There are tasks such as ReadLinesFromFile, that can help you with this, but I found it easiest to write a small custom task:
using System;
using System.IO;
using Microsoft.Build.Framework;
using Microsoft.Build.Utilities;
namespace CredibleCustomBuildTasks
{
public class IncrementTask : Task
{
[Required]
public bool SaveChange { get; set; }
[Required]
public string IncrementFileName { get; set; }
[Output]
public int Increment { get; set; }
public override bool Execute()
{
if (File.Exists(IncrementFileName))
{
string lines = File.ReadAllText(IncrementFileName);
int result;
if(Int32.TryParse(lines, out result))
{
Increment = result + 1;
}
else
{
Log.LogError("Unable to parse integer in '{0}' (contents of {1})");
return false;
}
}
else
{
Increment = 1;
}
if (SaveChange)
{
File.Delete(IncrementFileName);
File.WriteAllText(IncrementFileName, Increment.ToString());
}
return true;
}
}
}
I use this before the FileUpdateTask to get the next build number:
<IncrementTask
IncrementFileName="$(BuildNumberFile)"
SaveChange="false">
<Output TaskParameter="Increment" PropertyName="Build" />
</IncrementTask>
and as my final step (before notifying others) in the build:
<IncrementTask
IncrementFileName="$(BuildNumberFile)"
SaveChange="true"
Condition="'$(Configuration)' == 'Release'" />
Your other question of how to update the version number only when source code has changed is highly dependent on your how your build process interacts with your source control. Normally, checking in source file changes should initiate a Continuous Integration build. That is the one to use to update the relevant version number.

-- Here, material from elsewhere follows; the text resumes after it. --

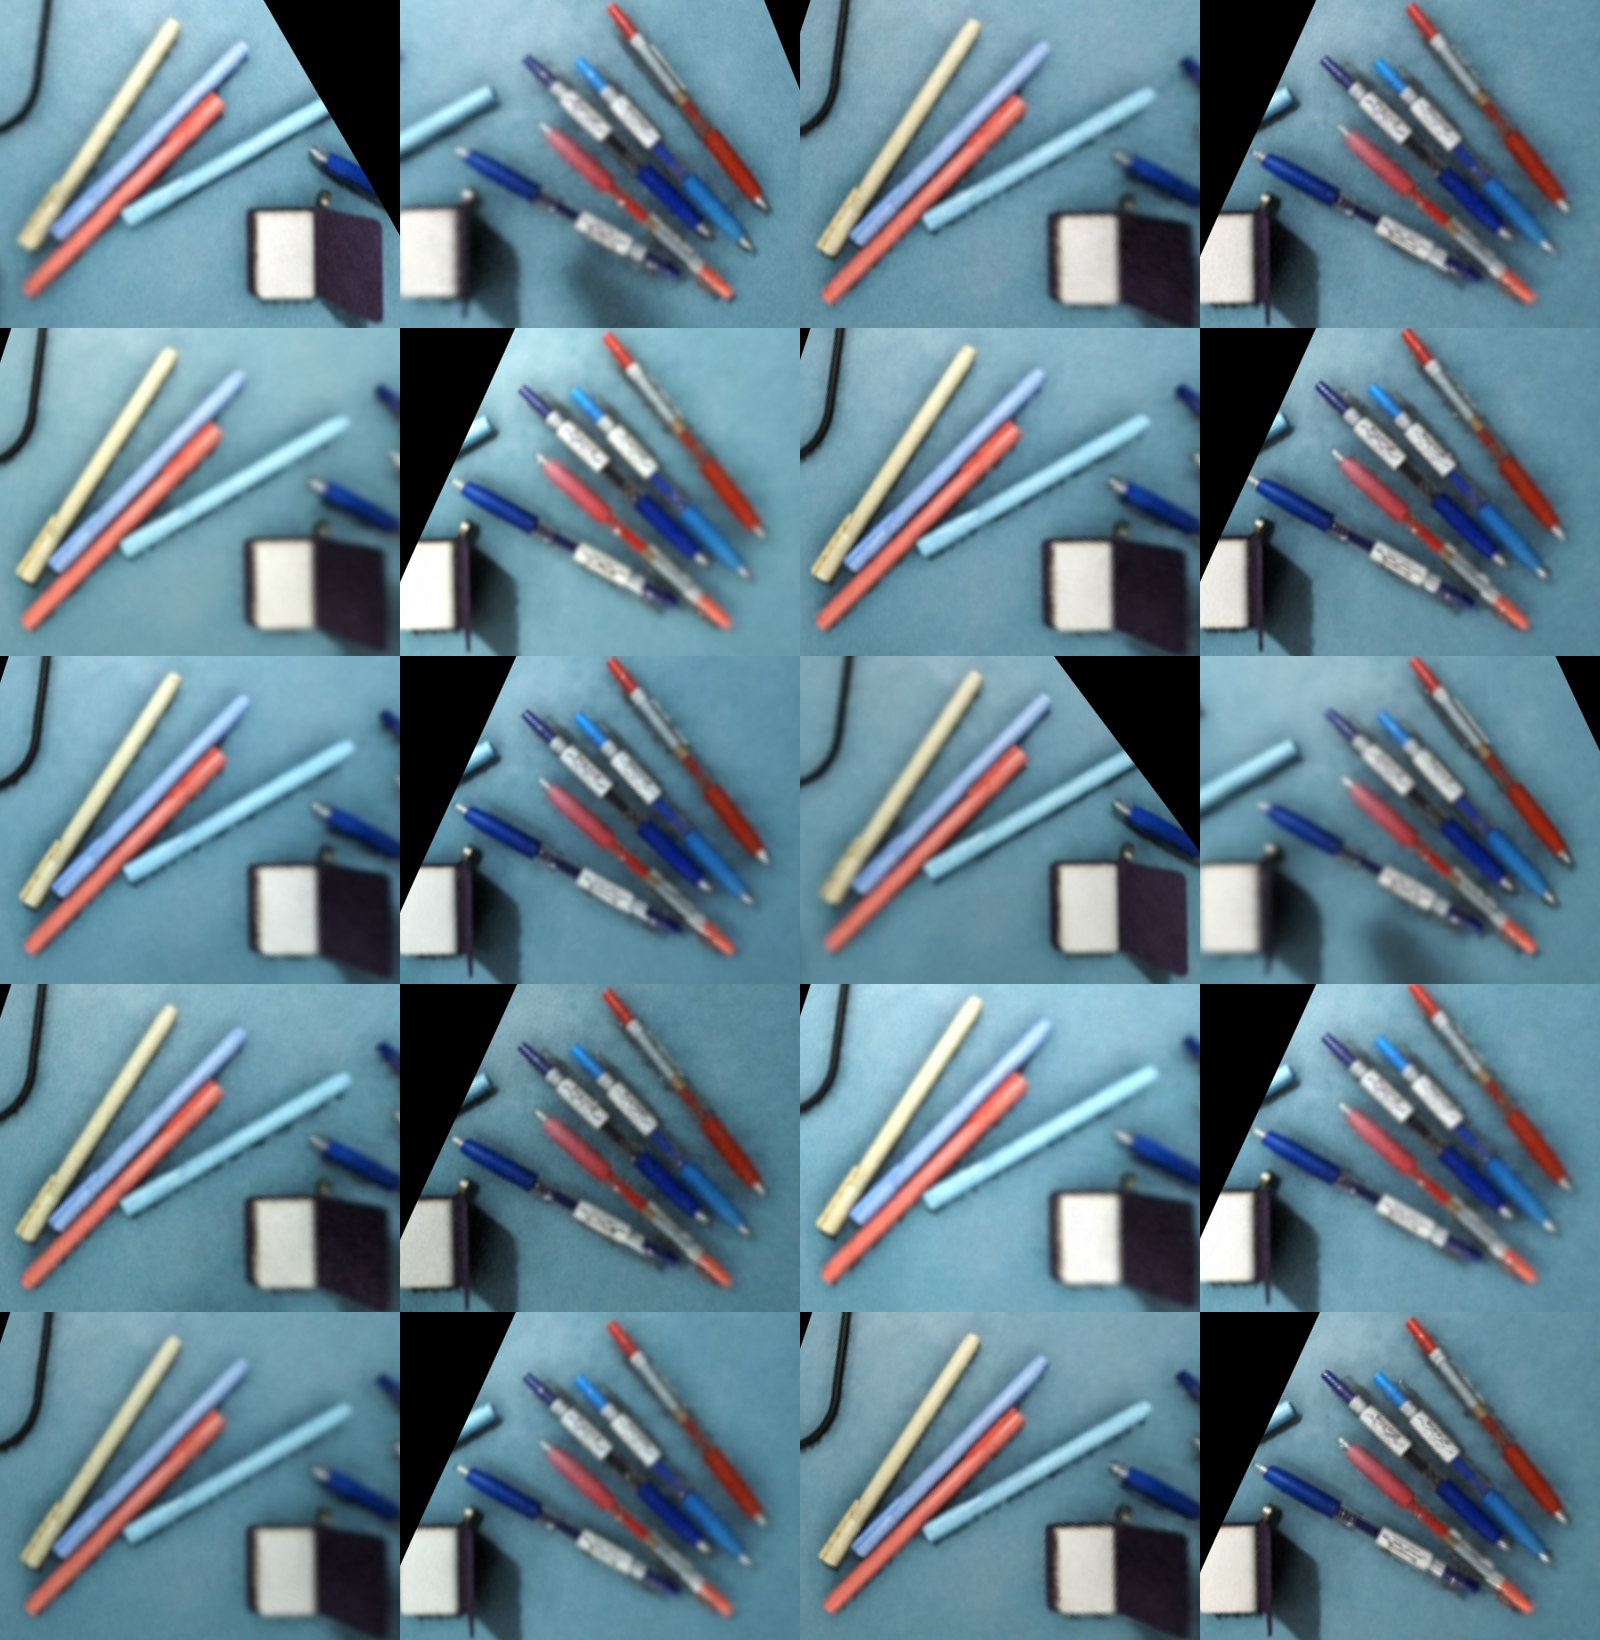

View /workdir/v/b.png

I have written one custome task you can refer the code below. It will create an utility to which you can pass assemblyinfo path Major,minor and build number. you can modify it to get revision number. Since in my case this task was done by developer i used to search it and again replace whole string.
using System;
using System.Collections.Generic;
using System.Linq;
using System.Text;
using System.IO;
using System.Text.RegularExpressions;
namespace UpdateVersion
{
class SetVersion
{
static void Main(string[] args)
{
String FilePath = args[0];
String MajVersion=args[1];
String MinVersion = args[2];
String BuildNumber = args[3];
string RevisionNumber = null;
StreamReader Reader = File.OpenText(FilePath);
string contents = Reader.ReadToEnd();
Reader.Close();
MatchCollection match = Regex.Matches(contents, #"\[assembly: AssemblyVersion\("".*""\)\]", RegexOptions.IgnoreCase);
if (match[0].Value != null)
{
string strRevisionNumber = match[0].Value;
RevisionNumber = strRevisionNumber.Substring(strRevisionNumber.LastIndexOf(".") + 1, (strRevisionNumber.LastIndexOf("\"")-1) - strRevisionNumber.LastIndexOf("."));
String replaceWithText = String.Format("[assembly: AssemblyVersion(\"{0}.{1}.{2}.{3}\")]", MajVersion, MinVersion, BuildNumber, RevisionNumber);
string newText = Regex.Replace(contents, #"\[assembly: AssemblyVersion\("".*""\)\]", replaceWithText);
StreamWriter writer = new StreamWriter(FilePath, false);
writer.Write(newText);
writer.Close();
}
else
{
Console.WriteLine("No matching values found");
}
}
}
}
I hate to say this but it seems that you may be doing it wrongly. Is much easier if you do generate the assembly versions on the fly instead of trying to patch them.
Take a look at https://sbarnea.com/articles/easy-windows-build-versioning/
Why I do think you are doing it wrong?
* A build should not modify the version number
* if you build the same changeset twice you should get the same build numbers
* if you put build number inside what microsoft calls build number (proper naming would be PATCH level) you will eventually reach the 65535 limitation.